The title of this post is inspired from the title of W.J.T. Mitchell’s work, What do Pictures Want: the lives and loves of images, which upon first read might seem absurd since inanimate pictures can’t want anything. But it becomes more meaningful after reading Mitchell’s theory that speculates in part upon an analogy of images as being alive, living organisms, separate from the physical apparatus that binds an image to a picture in object form.
Because this is the Book Art Theory blog of the College Book Art Association I’ll make a connection here from Mitchell’s theory to book art generally and the teaching of book art. For instance, personally, when I teach book art classes, I require students to make physical dummies at every stage of a book’s development in order for the book to get out of the students’ heads and so it can “talk back to them.” Of course I understand the book drafts aren’t alive yet the analogy is apt and I will often speak of my own work or that of others as being alive, not yet alive, or dead.
There too is an analogy to be made between art theory and living organisms since theories are ideas, suppositions, beliefs, best guesses. The good ones expand the limits of what was believed to be the boundary of possibilities. Theories are tests of possibilities meant for other theorists to scrutinize, further test, and challenge. They have a habitat and relationship, ecologically, with other organisms. And like Mitchell’s notion—centuries of thought, really—that images live somehow separate, double lives from the object that consciously reveals them, art theory comes alive from and proceeds to exist independently of what made it.
Take an example from critic Lucy Lippard, one of a handful of writers who have theorized, however limiting, about book art. Before her brief but key essay “The Artist’s Book Goes Public” published in Art in America in 1977 (later collected in Artists’ Books: A Critical Anthology and Sourcebook edited by Joan Lyons), Lippard made a significant theory and contribution out of the conceptual art environment growing around her contemporaneously in the latter half of the 1960s and early 1970s. Her theory was published as a kind of annotated reference book in 1972 called Six Years: the Dematerialization of the Art Object from 1966-1972. It revealed the boundaries of a conceptual practice that came into being (just not always materially) during the Civil Rights and Women’s Liberation Movements, Vietnam, and counter culture “free-for-all,” as she described the period. Lippard, an active part of that environment, responded to artworks also existing in that habitat, aptly posited about art’s dematerialization at the time, and then went about collecting all the possible evidence of this work’s existence as pointers for further study and theorizing.

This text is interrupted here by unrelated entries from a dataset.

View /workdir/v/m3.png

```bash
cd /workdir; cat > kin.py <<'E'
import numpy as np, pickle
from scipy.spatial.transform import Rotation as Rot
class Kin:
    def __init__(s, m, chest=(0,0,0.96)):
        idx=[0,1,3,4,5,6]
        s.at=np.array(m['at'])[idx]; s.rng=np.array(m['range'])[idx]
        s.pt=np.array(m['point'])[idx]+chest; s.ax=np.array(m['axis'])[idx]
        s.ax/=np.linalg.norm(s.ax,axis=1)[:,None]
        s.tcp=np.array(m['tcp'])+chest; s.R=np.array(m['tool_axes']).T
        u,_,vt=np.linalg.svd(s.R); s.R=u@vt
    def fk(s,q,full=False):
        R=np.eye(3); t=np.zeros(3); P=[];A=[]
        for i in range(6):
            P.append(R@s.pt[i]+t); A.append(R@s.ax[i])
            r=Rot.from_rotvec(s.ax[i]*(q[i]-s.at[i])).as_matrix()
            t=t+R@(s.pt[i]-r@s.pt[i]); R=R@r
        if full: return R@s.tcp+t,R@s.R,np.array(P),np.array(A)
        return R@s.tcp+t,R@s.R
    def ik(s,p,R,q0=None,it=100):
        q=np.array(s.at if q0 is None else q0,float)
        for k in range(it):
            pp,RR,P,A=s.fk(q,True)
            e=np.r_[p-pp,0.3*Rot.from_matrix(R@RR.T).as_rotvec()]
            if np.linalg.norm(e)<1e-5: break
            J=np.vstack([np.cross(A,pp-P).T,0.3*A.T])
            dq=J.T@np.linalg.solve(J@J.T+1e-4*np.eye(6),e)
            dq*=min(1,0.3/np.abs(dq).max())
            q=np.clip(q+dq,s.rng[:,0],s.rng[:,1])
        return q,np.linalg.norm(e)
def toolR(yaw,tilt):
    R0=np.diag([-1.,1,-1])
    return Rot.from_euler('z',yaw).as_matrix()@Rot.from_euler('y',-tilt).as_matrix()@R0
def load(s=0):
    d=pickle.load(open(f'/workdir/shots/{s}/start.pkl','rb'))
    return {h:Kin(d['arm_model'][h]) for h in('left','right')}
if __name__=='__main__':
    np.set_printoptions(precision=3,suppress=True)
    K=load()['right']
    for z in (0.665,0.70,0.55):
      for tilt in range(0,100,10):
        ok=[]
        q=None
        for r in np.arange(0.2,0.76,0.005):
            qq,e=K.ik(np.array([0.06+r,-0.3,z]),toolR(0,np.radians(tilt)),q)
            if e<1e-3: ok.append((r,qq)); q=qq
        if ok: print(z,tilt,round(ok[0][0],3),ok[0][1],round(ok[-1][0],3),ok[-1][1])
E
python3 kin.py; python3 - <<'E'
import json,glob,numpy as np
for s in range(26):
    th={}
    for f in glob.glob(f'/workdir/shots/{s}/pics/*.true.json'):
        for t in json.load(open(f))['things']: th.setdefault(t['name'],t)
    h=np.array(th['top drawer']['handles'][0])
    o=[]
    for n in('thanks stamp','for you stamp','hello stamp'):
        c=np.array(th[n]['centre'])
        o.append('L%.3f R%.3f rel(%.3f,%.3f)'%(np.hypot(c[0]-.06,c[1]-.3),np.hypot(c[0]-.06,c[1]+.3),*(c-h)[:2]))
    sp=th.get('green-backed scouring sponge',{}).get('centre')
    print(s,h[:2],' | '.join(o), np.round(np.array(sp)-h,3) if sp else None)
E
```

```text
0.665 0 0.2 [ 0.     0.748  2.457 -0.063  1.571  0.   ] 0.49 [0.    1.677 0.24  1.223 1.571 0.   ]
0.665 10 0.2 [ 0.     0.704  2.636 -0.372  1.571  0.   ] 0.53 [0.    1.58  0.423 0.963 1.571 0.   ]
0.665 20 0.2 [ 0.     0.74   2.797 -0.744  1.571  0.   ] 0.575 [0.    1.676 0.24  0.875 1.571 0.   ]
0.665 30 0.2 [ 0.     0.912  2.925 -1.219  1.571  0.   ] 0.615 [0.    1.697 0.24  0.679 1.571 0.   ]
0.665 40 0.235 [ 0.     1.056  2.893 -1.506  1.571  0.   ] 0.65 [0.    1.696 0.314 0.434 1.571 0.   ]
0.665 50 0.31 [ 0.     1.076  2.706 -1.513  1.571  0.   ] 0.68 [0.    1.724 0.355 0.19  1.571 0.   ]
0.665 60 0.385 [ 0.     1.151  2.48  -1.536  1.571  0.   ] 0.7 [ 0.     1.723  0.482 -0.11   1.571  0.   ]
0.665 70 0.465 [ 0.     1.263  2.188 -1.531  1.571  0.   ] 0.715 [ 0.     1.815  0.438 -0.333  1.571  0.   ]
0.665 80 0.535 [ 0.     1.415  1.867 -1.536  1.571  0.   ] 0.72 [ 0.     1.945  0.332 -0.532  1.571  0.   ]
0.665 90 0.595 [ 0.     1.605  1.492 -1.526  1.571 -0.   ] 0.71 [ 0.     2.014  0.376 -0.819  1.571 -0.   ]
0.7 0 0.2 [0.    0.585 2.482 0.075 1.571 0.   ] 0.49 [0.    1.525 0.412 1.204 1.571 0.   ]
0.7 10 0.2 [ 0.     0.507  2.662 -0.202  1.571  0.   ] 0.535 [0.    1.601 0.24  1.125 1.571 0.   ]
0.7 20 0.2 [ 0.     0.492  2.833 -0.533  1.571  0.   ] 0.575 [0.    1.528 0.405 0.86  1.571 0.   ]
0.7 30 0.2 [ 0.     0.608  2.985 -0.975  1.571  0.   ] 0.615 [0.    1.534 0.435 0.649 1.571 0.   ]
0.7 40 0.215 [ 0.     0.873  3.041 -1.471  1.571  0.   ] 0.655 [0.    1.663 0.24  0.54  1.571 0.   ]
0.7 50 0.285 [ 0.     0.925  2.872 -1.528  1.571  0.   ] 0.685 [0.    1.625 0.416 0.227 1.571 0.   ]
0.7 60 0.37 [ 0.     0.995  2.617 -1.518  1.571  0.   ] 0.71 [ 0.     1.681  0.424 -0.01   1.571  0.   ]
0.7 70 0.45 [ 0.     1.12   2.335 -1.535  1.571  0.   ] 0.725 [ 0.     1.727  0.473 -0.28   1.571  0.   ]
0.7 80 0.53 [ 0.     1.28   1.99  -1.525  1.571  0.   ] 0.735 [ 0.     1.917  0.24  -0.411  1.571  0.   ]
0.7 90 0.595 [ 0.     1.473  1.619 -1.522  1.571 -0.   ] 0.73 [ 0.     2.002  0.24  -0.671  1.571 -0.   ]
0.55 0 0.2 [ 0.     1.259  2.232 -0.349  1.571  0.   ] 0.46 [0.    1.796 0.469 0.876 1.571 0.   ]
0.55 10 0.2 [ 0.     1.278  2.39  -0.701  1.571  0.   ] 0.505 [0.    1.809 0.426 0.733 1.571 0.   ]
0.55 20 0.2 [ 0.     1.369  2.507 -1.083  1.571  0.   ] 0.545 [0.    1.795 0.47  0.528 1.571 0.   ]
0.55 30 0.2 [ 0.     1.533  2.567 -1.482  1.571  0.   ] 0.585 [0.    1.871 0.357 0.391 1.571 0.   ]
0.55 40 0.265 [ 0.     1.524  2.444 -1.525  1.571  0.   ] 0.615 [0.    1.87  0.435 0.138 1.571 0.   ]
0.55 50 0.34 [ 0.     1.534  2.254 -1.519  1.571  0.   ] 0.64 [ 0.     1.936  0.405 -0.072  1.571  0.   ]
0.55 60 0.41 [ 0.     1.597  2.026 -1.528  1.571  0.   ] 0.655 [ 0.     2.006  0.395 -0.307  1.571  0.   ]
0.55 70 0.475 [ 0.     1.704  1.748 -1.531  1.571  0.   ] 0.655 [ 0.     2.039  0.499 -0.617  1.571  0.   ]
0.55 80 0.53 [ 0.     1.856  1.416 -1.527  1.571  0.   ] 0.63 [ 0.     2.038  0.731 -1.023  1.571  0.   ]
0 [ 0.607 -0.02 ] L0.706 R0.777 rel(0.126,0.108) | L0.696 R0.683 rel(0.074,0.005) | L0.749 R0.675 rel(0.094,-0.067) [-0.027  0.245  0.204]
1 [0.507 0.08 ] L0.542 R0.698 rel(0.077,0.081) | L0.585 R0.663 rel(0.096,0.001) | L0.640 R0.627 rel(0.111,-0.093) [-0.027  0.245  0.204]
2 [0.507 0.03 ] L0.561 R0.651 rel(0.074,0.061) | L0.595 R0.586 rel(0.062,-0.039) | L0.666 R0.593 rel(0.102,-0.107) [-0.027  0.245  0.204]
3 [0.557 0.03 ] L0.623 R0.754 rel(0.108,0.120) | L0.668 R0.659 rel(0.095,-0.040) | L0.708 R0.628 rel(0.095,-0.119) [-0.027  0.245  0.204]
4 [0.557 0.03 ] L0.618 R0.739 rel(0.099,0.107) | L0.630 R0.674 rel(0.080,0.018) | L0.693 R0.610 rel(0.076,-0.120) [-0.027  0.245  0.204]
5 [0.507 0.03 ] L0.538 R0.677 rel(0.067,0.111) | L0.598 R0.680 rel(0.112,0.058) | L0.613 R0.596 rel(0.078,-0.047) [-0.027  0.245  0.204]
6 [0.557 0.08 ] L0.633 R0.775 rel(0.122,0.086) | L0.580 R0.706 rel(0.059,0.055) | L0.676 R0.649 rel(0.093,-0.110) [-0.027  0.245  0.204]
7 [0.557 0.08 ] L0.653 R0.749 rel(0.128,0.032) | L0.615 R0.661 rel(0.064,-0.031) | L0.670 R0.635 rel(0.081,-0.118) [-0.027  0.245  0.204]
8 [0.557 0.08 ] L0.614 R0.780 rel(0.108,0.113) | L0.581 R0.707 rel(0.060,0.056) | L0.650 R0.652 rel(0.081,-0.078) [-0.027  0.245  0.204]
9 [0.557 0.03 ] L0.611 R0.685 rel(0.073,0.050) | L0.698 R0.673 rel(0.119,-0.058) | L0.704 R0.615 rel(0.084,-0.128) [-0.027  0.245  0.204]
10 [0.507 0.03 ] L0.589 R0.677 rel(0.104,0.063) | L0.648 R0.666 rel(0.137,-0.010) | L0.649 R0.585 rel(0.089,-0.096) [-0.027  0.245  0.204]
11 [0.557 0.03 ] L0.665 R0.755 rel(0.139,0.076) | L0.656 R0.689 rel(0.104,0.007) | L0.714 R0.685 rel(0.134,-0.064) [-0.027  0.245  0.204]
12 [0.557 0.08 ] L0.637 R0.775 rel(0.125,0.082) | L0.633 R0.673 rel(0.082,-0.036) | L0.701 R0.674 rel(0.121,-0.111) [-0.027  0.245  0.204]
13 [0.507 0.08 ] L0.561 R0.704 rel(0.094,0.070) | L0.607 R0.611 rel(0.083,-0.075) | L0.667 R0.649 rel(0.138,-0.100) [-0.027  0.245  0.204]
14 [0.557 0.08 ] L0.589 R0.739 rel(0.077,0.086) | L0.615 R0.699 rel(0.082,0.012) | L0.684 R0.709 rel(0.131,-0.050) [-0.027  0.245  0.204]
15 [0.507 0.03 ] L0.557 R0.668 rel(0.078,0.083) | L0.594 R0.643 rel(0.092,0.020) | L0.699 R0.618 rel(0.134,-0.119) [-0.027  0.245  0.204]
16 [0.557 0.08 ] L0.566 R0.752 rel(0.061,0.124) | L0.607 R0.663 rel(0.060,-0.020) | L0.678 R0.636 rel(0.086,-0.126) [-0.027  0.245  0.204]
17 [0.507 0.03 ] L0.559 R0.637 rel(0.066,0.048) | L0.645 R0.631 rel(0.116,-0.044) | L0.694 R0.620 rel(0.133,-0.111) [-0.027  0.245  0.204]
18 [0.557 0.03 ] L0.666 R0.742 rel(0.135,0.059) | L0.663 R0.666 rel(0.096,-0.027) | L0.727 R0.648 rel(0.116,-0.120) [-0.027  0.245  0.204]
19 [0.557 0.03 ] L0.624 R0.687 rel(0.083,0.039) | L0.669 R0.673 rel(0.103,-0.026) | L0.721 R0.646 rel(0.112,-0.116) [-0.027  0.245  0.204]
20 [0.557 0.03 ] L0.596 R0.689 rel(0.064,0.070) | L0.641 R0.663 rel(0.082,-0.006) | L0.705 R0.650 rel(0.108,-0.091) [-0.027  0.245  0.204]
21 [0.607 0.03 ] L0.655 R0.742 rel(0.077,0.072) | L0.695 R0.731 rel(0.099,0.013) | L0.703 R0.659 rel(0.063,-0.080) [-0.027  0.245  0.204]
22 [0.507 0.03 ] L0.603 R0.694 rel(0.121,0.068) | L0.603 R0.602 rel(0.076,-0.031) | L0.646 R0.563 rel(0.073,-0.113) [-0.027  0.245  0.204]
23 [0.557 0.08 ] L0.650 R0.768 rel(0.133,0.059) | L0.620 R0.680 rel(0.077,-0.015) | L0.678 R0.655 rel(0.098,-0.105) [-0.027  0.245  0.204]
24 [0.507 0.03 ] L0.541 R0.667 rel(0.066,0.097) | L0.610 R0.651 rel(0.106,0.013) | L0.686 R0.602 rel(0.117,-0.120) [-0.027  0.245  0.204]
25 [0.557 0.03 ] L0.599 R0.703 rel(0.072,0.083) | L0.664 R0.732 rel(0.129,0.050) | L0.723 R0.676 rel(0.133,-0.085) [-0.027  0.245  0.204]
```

Perhaps conceptual art of that period was so far flung and such a free-for-all it wanted a theory and needed the larger process-based moniker of dematerialization to fulfill its lack of cohesiveness as an all-out movement. Or Lippard and others wanted to draw all the disparate work together to make more sense of the works since they were, after all, challenging to the status quo and certainly audiences must have needed assistance understanding these pieces. Perhaps the artists didn’t understand what was happening yet, either; I’ve heard it said—a little condescendingly, if you ask me—that artists need help from theorists in understanding their work.
The point, in the end, is theory wants, needs, lacks the art work and the art work wants, needs, lacks the theory. Ecological problems seem to present themselves when one or the other doesn’t reside in the same habitat. But then maybe the requirement of this balance isn’t accurate. Perhaps I incorrectly understand the relationships between these two organisms of theory and book art. And since this is supposed to be a place for discussion—maybe a comment or two, at least—I ask then, what does book art want? What is needed, lacking, left wanting for book art, currently? Close reading of key books? If not close reading then recognition of key historical circumstances? Narratives that connect contemporary activities in the field at large? To be more readily considered by non-artists from outside the field? To be more widely understood or appreciated?